Article Features Glenmeadow

Article Features Glenmeadow

February 10, 2014

14169855-mmmain (1) 2The Outlook 2014 section in the February 9th edition of the Republican featured an article on retirement living and highlighted Glenmeadow.

When Glenmeadow retirement community was formed in 1884, it had a different name, a different mission, a different location and different customers.

Back then it was called the Springfield Home for Aged Women. The people who lived there were mostly professional women who had eschewed the family life for careers and had no children. Some wealthy citizens of Springfield pitched in to build the facility on Chestnut and Carew streets as an alternative to the poor farm.

“Poor farms were not nice places,” says Timothy V. Cotz, the president of Glenmeadow today.

One-hundred-and-thirty-years later, the renamed Glenmeadow sits in a pretty section of this suburban Springfield community. Its campus includes 113 independent living units, many of them duplexes and triplexes, and a main building with 34 assisted living units.

The folks who live here are still elderly, but by no means desperate to stay out of the poor farm. The buy-in for an independent living unit starts at $130,000 (it’s 90 percent refundable if the residents move or die).

Although the most senior resident at Glenmeadow is 102, the average age is 83 to 84 years old, and those people take full advantage of the indoor pool, the exercise facility and the book groups, movies and other activities which Glenmeadow offers.

According to Cotz, Glenmeadow is one of about a dozen continuing-care operations in Massachusetts, those being facilities which offer more than one level of care. At any of these, seniors can socialize and, health permitting, do pretty much anything they please while relieving themselves of some of the burdens of life.

Currently, demand exceeds supply in area retirement communities.

One “new” couple at Glenmeadow waited six years for an apartment. Administrators at these communities attribute the boom to demographics and improvements in health care.

“It’s tied to the fact that the baby boomers are coming of age,” said Cotz. “The over-80 population is growing more than any other segment of the population.”

Deborah McCann, director of American Inn, a retirement community in Southwick, said many of the residents there want to enjoy their children and grandchildren as long as possible.

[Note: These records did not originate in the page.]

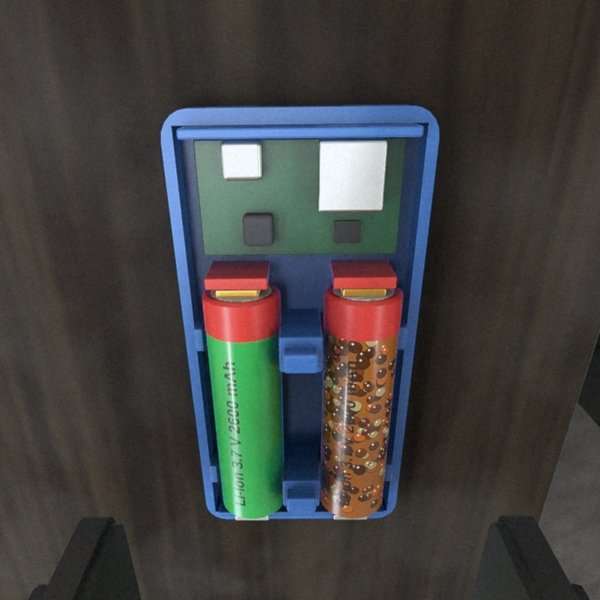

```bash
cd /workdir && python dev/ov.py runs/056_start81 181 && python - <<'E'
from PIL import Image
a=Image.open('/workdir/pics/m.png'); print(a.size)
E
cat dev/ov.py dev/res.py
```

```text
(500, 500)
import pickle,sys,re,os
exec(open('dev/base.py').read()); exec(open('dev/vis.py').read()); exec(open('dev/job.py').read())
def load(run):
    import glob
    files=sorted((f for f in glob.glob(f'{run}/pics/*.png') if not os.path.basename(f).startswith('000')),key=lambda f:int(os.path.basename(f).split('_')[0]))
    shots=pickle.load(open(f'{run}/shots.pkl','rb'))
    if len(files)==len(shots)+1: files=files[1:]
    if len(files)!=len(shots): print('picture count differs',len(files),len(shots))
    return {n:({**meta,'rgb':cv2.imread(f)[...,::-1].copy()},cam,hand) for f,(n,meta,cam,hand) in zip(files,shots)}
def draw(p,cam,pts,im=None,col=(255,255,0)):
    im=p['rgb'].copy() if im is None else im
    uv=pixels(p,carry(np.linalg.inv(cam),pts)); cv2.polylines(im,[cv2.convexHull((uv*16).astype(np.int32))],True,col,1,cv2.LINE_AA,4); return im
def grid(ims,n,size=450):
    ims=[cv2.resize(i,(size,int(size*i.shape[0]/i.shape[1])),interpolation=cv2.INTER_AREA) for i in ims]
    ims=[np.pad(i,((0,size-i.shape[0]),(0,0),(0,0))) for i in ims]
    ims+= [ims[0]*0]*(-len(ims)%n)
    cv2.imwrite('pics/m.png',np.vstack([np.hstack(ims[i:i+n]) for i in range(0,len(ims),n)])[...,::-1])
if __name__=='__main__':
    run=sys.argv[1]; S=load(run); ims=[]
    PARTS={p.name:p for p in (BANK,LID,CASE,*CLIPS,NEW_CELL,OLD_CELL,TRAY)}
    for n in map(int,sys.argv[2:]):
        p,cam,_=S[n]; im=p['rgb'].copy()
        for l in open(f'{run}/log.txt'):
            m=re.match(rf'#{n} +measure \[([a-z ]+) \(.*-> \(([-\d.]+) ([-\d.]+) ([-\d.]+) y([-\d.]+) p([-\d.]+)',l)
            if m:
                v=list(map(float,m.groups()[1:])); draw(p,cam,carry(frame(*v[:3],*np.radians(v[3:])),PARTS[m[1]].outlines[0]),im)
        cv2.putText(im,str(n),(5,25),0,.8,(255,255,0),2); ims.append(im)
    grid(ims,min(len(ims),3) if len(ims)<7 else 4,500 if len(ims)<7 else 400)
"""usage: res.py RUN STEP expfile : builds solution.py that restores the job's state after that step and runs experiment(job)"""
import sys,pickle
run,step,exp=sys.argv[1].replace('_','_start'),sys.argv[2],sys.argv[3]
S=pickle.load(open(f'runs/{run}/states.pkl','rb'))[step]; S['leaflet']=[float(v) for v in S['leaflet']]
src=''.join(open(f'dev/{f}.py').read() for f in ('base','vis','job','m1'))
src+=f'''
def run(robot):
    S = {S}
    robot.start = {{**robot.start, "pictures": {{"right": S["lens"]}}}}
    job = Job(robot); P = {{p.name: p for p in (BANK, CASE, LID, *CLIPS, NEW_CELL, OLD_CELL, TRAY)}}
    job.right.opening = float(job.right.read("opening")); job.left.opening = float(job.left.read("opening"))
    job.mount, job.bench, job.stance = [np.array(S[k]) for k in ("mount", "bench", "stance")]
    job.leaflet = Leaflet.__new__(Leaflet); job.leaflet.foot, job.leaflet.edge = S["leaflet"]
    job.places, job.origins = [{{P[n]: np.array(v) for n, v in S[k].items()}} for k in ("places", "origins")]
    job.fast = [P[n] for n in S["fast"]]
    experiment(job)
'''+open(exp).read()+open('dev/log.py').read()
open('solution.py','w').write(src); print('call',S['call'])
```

“The number one reason (for the boom) is that people are trying to live closer to their children,” McCann said. “Some people move to Florida, then come back to this area to be close to their families.”

McCann estimated that 90 percent of the residents at American Inn either come from the southern Pioneer Valley or have grown children who live here.

David Scruggs, the CEO of Loomis Communities, which has campuses in South Hadley, Holyoke, Amherst and Springfield, believes people move into retirement communities primarily out of practicality.

“The biggest reason people make the move is that they’re tired of taking care of their houses,” he said.

They also don’t want to be lonely. Because most communities offer a host of social activities, notably communal dining, it’s easy to make friends.

“People tend to blossom socially when they come here,” Scruggs said.

Peter and Tanya Snell, who recently moved to Glenmeadow, fit the profile in many ways.

The Snells raised their three children in Massachusetts, New York and Pennsylvania, but after they became empty-nesters they found their three-bedroom home in Pennsylvania was too much house for them. With one child in Suffield, Conn., another in New York and a third in eastern Massachusetts, Glenmeadow was centrally located for their family needs.

By the time they finished arranging the furniture in their independent living unit, the Snells were swamped with dinner invitations. Everyone was friendly, and the perks were good.

Tanya Snell, 80, uses the exercise room regularly and likes that she doesn’t have to go out into the cold if she doesn’t want to.

“You have a ready-made social life,” she said.

Peter Snell, who is 81, goes out for a walk on the well-appointed grounds almost daily. He hails from Rochester, N.Y., and scoffs at the suggestion that it’s cold out.

The Snells were on the waiting list for a unit for six years, but had trouble selling their home in Pennsylvania. They like that they had 14 different models from which to chose at Glenwood and that they found one which fit their price range.

Peter Snell didn’t go out to the movies much before his Glenmeadow days, but enjoys the social scene on movie night. He also likes it that Glenmeadow has guest suites where visitors can stay.

Most retirement communities have communal dining rooms where residents can have their choice of entrees. While independent living units have their own kitchens, those residents can usually pay to eat in the common dining rooms with friends. Other standard amenities are activities like bridge groups and transportation to shopping and, occasionally, entertainment centers like casinos.

Besides price differences, communities offer slightly different lifestyles that attract residents.

American Inn, for instance, is situated along Routes 10 and 202 in Southwick, and some people prefer cottages which back up to the woods, according to McCann.

The Loomis Communities have nursing facilities where people can remain when they are no longer suited for independent or assisted living.

“We don’t have a cookie-cutter approach,” Scruggs said. “We’re a continuing-care community and there’s a certain level of security to that. You know what they quality is up front and people can progress through various levels of care.”